A race condition is where two or more threads can access shared data and try to alter it at the same time. Suppose we have 2 threads that are trying to update the value of a user’s account balance:

  1. Thread A reads the current balance of £100.
  2. Thread B reads the current balance of £100.
  3. Thread A is processing a debit transaction of £60, so with the previous read value, calculates the new balance to be £40.
  4. Thread A writes the new balance of £40.
  5. Thread B is processing a debit transaction of £20, so with the previous read value, calculates the new balance to be £80.
  6. Thread B writes the new balance of £80.

As a user, you would be over the moon at this, the first transaction was completely void due to Thread B reading the initial balance of £100 and operating on that.

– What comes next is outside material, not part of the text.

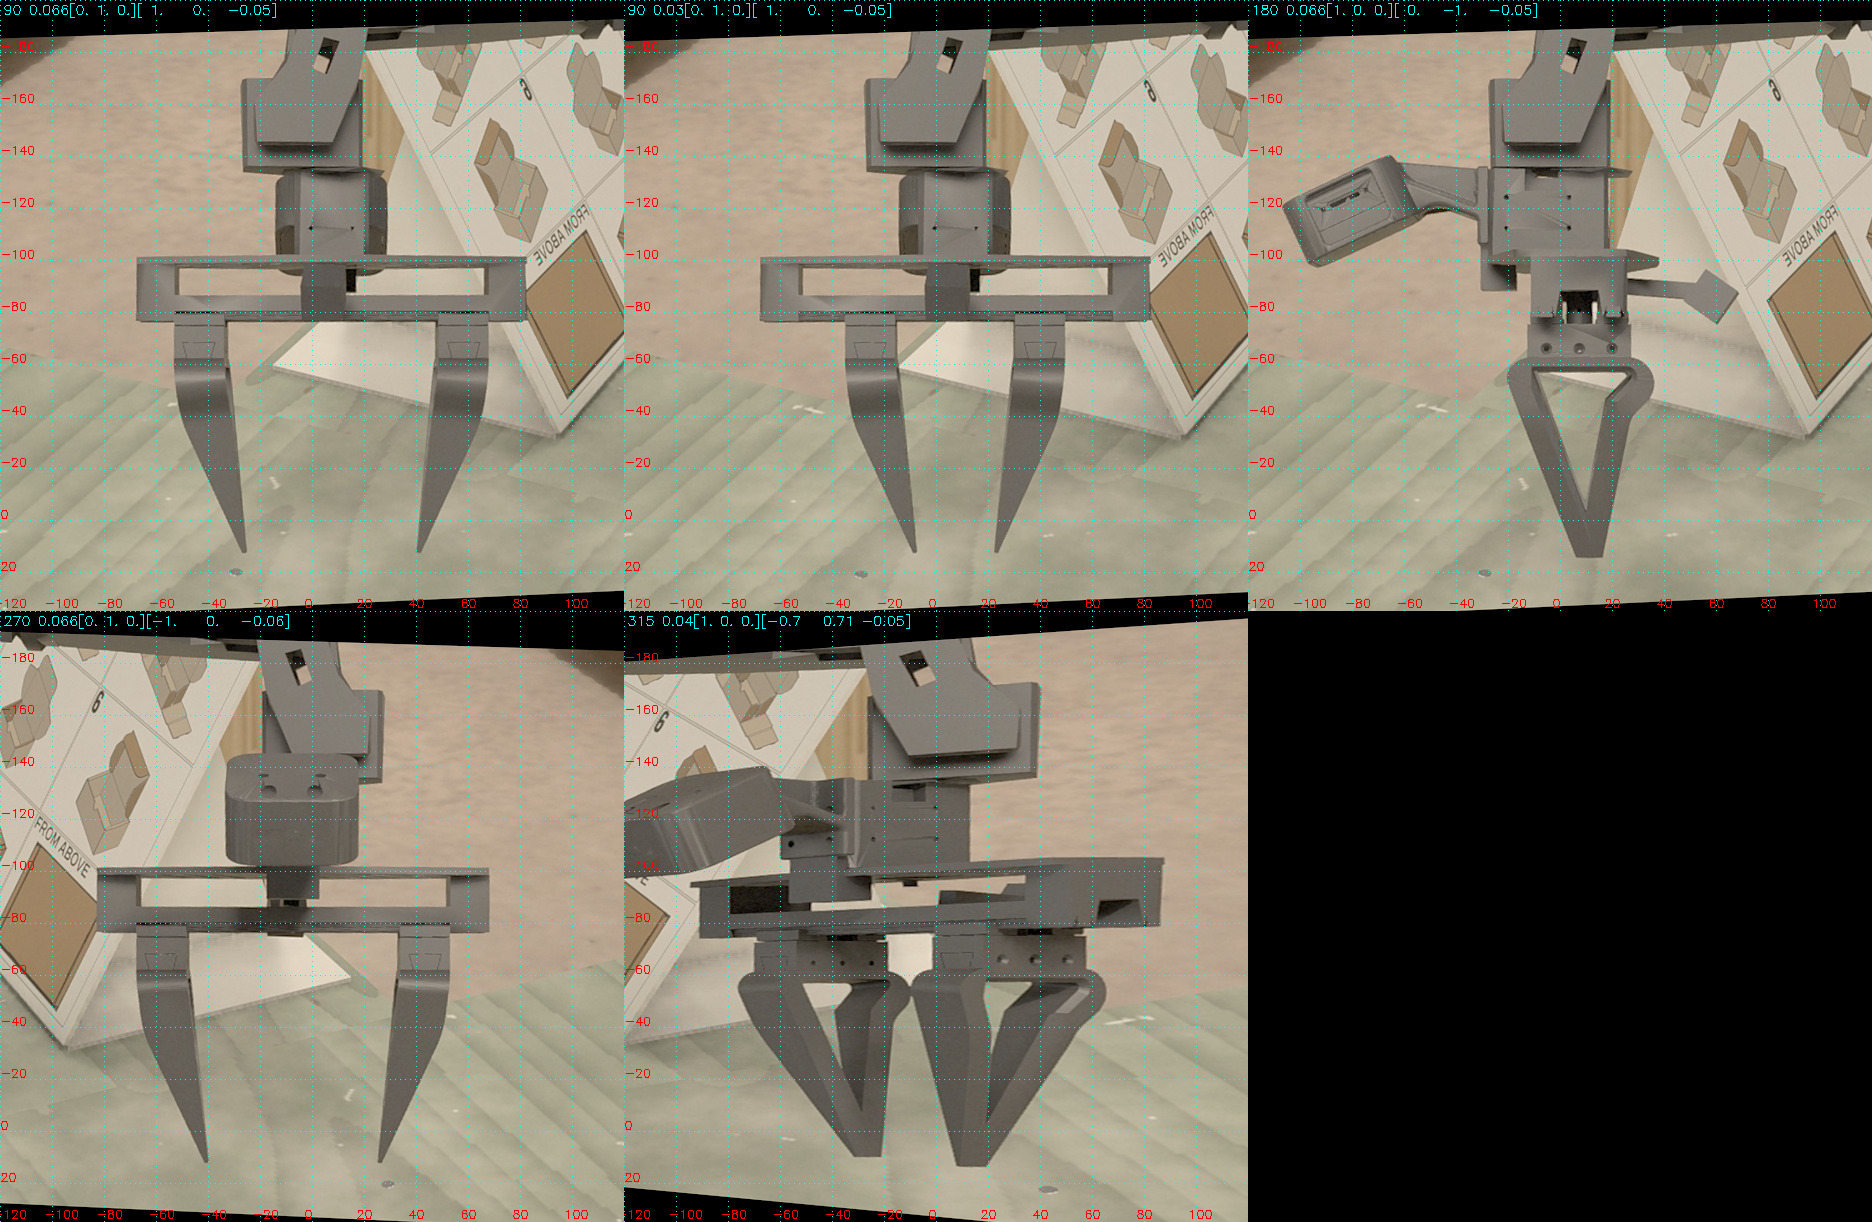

A common way to resolve this issue is using locks (or mutexes). A lock prevents a thread from being accessed by other threads at certain points. With locks in place, the process would look like this:

  1. Thread A reads the current balance of £100.
  2. Thread A locks the thread from being accessed.
  3. Thread B attempts to read, but is unable to due to the lock, so waits.
  4. Thread A is processing a debit transaction of £60, so with the previous read value, calculates the new balance to be £40.
  5. Thread A writes the new balance of £40.
  6. Thread A unlocks the thread.
  7. Thread B reads the current balance of £40.
  8. Thread B is processing a debit transaction of £20, so with the previous read value, calculates the new balance to be £20.
  9. Thread B writes the new balance of £20.

This solves the issue quite well and is used particularly often. However, if we had a huge amount of updates to make, then there would be a lot of threads just waiting for their turn. If 100% accuracy was trivial, then one approach you could take is batching updates together to prevent as many locks.